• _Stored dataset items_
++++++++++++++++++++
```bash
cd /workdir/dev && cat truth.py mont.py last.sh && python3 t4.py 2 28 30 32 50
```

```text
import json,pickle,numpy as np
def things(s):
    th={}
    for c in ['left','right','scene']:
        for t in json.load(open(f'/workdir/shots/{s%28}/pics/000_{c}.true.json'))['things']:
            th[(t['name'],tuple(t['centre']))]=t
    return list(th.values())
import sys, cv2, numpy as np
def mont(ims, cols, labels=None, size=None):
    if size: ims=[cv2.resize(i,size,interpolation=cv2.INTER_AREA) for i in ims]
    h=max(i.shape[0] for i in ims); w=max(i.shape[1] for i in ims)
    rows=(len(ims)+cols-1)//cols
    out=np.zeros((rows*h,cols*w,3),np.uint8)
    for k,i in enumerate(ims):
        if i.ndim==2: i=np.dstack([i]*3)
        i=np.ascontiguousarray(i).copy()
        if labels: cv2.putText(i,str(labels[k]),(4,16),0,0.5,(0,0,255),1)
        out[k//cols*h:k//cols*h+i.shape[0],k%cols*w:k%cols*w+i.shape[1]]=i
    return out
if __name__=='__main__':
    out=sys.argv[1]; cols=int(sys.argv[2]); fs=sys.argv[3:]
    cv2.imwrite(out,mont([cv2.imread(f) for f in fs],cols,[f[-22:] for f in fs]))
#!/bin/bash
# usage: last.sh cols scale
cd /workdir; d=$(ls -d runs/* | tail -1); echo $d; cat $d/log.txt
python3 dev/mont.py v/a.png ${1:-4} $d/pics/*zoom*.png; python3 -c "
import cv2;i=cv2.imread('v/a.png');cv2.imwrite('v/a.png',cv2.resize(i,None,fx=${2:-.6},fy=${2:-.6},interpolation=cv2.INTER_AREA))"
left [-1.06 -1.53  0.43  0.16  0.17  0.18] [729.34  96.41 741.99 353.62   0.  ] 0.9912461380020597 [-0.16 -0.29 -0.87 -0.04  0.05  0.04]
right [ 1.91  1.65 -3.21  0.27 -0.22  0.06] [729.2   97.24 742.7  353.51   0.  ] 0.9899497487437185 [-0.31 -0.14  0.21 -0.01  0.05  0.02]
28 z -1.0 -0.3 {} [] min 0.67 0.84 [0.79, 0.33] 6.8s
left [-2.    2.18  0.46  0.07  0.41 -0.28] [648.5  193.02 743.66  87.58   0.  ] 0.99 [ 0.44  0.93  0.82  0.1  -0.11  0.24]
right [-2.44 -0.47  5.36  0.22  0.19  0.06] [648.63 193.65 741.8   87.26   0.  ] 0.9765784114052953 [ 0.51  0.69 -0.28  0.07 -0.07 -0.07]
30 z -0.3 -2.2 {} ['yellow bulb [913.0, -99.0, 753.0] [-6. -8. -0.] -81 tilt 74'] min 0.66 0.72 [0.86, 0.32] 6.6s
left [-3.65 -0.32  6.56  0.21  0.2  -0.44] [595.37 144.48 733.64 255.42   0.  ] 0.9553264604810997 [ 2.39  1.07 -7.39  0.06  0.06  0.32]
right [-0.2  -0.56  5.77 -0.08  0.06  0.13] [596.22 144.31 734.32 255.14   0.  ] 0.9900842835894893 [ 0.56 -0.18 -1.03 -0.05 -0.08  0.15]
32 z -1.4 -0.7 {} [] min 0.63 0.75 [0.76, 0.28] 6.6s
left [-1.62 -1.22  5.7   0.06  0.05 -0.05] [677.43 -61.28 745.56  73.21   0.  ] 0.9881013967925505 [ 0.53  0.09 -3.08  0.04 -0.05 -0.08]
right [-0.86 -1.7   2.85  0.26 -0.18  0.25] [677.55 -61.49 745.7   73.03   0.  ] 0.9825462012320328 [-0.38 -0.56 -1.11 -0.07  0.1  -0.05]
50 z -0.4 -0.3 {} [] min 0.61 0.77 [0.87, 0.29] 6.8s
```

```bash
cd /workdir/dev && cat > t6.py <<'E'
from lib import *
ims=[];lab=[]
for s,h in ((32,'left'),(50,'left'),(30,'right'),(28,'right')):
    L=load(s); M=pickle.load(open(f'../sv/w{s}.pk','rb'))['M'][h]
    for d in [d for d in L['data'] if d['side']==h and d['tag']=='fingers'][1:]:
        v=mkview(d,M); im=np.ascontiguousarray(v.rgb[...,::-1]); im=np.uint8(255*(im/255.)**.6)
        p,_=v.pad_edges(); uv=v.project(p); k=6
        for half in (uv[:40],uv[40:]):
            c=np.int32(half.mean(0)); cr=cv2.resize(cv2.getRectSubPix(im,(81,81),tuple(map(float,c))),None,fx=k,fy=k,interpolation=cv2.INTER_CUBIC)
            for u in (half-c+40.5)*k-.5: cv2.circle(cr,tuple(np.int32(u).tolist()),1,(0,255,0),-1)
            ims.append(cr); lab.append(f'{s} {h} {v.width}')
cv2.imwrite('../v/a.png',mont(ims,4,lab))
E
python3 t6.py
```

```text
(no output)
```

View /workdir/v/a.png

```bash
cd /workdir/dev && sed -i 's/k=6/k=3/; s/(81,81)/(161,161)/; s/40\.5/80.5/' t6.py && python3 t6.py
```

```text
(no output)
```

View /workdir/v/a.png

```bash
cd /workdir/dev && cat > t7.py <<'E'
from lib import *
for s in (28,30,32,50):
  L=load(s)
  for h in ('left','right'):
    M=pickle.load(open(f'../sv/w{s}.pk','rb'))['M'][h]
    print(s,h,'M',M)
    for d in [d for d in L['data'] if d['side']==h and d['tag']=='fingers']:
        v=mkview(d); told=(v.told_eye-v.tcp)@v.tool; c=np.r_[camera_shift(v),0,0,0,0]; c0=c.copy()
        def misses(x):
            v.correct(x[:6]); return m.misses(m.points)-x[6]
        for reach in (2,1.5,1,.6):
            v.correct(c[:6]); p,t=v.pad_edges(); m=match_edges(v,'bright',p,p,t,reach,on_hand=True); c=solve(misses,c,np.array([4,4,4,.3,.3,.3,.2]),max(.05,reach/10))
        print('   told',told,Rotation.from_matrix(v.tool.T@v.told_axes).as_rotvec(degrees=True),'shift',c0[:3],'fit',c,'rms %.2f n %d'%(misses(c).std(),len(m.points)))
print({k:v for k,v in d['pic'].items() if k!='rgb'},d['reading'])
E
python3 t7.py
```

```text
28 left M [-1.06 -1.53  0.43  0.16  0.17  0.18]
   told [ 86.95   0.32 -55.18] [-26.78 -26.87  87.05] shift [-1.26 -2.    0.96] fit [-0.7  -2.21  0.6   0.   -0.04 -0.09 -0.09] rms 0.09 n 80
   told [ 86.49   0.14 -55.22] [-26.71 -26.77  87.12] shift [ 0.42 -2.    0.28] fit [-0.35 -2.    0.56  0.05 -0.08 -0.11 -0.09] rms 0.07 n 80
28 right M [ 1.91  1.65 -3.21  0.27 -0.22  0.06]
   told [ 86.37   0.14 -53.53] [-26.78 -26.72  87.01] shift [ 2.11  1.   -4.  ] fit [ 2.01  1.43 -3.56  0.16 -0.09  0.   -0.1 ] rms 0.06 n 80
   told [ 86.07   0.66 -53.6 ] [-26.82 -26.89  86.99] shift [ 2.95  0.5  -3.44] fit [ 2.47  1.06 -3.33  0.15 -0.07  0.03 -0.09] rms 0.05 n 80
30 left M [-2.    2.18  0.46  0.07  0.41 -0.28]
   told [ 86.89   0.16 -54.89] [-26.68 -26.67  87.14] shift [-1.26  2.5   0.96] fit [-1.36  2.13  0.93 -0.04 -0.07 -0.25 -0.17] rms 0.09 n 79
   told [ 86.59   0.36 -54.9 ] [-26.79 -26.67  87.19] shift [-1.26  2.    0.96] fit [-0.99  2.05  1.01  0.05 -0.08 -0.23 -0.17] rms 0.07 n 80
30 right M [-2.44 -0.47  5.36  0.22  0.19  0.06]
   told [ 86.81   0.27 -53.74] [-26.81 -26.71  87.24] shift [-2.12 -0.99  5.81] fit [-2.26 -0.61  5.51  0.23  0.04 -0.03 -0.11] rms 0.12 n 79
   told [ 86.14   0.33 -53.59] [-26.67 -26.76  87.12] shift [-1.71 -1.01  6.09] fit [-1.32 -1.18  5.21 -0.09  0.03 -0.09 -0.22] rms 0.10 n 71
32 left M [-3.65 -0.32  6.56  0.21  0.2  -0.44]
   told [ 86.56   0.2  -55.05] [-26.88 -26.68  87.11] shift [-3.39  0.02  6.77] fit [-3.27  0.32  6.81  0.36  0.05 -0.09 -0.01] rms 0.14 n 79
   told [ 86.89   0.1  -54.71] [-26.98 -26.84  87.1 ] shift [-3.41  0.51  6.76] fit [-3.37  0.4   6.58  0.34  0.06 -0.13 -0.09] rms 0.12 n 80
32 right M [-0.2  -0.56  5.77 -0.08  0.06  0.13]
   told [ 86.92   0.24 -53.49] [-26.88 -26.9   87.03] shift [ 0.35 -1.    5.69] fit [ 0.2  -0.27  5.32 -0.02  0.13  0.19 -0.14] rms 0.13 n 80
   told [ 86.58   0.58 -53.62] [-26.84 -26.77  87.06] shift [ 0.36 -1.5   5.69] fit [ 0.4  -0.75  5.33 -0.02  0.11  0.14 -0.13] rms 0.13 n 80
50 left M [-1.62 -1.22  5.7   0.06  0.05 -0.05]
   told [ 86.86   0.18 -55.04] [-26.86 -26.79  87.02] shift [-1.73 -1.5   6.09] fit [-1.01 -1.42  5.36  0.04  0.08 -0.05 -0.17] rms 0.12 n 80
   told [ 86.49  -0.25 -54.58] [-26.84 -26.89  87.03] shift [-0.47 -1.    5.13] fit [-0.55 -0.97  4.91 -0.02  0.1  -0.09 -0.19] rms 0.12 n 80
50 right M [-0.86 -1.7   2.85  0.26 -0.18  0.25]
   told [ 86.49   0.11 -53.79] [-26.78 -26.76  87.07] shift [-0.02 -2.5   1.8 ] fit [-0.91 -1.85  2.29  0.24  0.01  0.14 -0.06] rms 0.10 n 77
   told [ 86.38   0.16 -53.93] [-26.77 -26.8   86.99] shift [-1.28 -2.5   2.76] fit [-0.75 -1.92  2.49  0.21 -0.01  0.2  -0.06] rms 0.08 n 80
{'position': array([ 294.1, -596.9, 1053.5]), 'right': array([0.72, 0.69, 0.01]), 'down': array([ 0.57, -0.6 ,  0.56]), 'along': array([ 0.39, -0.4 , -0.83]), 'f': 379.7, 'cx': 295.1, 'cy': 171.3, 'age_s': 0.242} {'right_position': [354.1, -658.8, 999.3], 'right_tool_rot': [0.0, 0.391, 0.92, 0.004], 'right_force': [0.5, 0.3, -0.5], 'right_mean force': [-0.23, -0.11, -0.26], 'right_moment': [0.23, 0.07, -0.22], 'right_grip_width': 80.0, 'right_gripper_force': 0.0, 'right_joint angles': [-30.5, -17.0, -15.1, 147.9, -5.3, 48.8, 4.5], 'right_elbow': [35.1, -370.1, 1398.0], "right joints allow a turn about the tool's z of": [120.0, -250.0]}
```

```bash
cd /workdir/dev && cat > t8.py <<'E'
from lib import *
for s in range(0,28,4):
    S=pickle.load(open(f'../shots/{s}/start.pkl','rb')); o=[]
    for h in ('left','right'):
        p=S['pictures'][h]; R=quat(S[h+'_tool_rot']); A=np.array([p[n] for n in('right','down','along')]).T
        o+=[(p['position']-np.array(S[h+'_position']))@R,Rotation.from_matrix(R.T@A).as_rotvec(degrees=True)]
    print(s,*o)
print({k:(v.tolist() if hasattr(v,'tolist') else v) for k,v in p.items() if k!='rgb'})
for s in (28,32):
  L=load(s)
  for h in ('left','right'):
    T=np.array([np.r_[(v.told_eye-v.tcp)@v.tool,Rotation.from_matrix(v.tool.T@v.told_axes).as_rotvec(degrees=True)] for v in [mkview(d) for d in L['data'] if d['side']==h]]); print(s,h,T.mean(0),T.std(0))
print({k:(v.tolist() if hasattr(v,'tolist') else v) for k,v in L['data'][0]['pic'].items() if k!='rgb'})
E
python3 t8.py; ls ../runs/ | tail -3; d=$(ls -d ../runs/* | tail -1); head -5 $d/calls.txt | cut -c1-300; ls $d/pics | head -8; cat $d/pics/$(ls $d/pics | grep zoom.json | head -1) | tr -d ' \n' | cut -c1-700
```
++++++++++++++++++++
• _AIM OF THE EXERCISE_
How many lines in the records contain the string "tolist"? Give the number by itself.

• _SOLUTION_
3